A César García Méndez




Este es otro de esos textos que no va a gustar. Pero hemos llegado a que lo “políticamente correcto”, no tiene que ver nada con lo político y lo correcto suele ser más oportunismo y medro que libre de errores, conforme a la regla o irreprochable conducta.

Empecemos: No hay una elección de 31 gubernaturas y una jefatura de gobierno; hay 32 ELECCIONES únicas y diversas, con condiciones y circunstancias específicas, con electorados propios y heterogéneos, cuyas demandas, necesidades, expectativas y culturas son por igual desemejantes; con legislaciones y autoridades diseñadas acorde a sus condiciones y peculiaridades, y con mandatos políticos únicos.

No hay, pues, un cuerpo colegiado de 31 gubernaturas y una jefatura de gobierno sobre el cual pueda argumentarse e imponerse de antemano un patrón de conducta. Hay 32 elecciones uninominales disociadas que responden a electores, territorios, leyes y condiciones diversas y soberanas.

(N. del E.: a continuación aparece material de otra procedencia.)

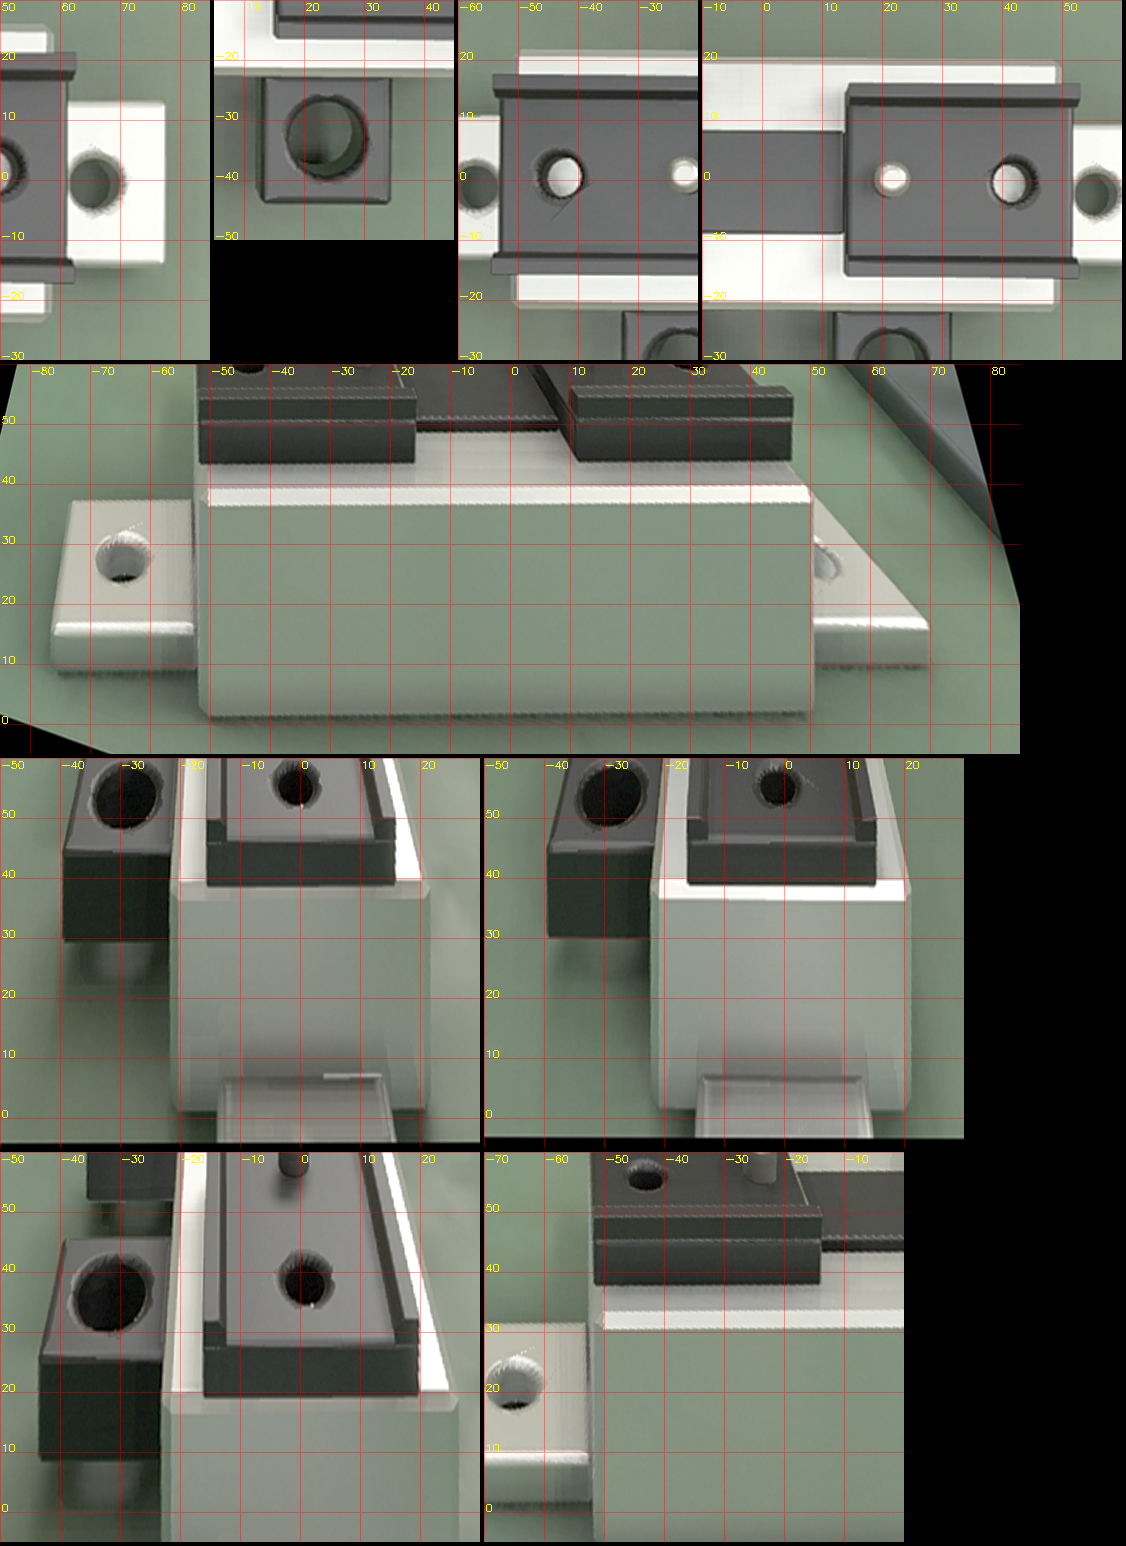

A diferencia de la Cámara de Senadores —que debiera representar paritariamente a las entidades federativas, y que la partidocracia desvirtuó para tener más espacios de medro—, las titularidades del poder Ejecutivo en las entidades federativas son, cada una en sus méritos, únicas, unipersonales y solamente vinculadas por la geografía, el Pacto Federal y la Constitución: “Es voluntad del pueblo mexicano constituirse en una República representativa, democrática, laica y federal, compuesta por Estados libres y soberanos en todo lo concerniente a su régimen interior, y por la Ciudad de México, unidos en una federación establecida según los principios de esta ley fundamental”, reza el artículo 40 constitucional.

Y, precisamente, en lo concerniente a su régimen interior, el “poder público dimana del pueblo y se instituye para beneficio de éste”. ¿Cuál beneficio? El que cada entidad federativa determine. ¿Cómo? Como en su libertad y soberanía lo decida bajo los principios de la Constitución: República, representación política, democracia y federación.

Ahora bien, si no existe una elección ni un cuerpo colegiado de 32 ejecutivos estatales, tampoco puede haber más vínculos y condiciones entre ellos, que los que la propia Constitución expresamente establece.

Pues, bien, resulta que el año que entra se eligen 8 gubernaturas y una jefatura de gobierno, entre las cuales única y exclusivamente comparten el día de la elección. Repetimos: no territorio ni necesidades, no legislación ni autoridades, no electores ni pareceres, no necesidades ni mandatos.

¿Por qué entonces se le quieren imponer a una unidad indivisible, como lo es el cargo uninominal de gobernador o jefe de gobierno, criterios de paridad de género, propios de un colectivo?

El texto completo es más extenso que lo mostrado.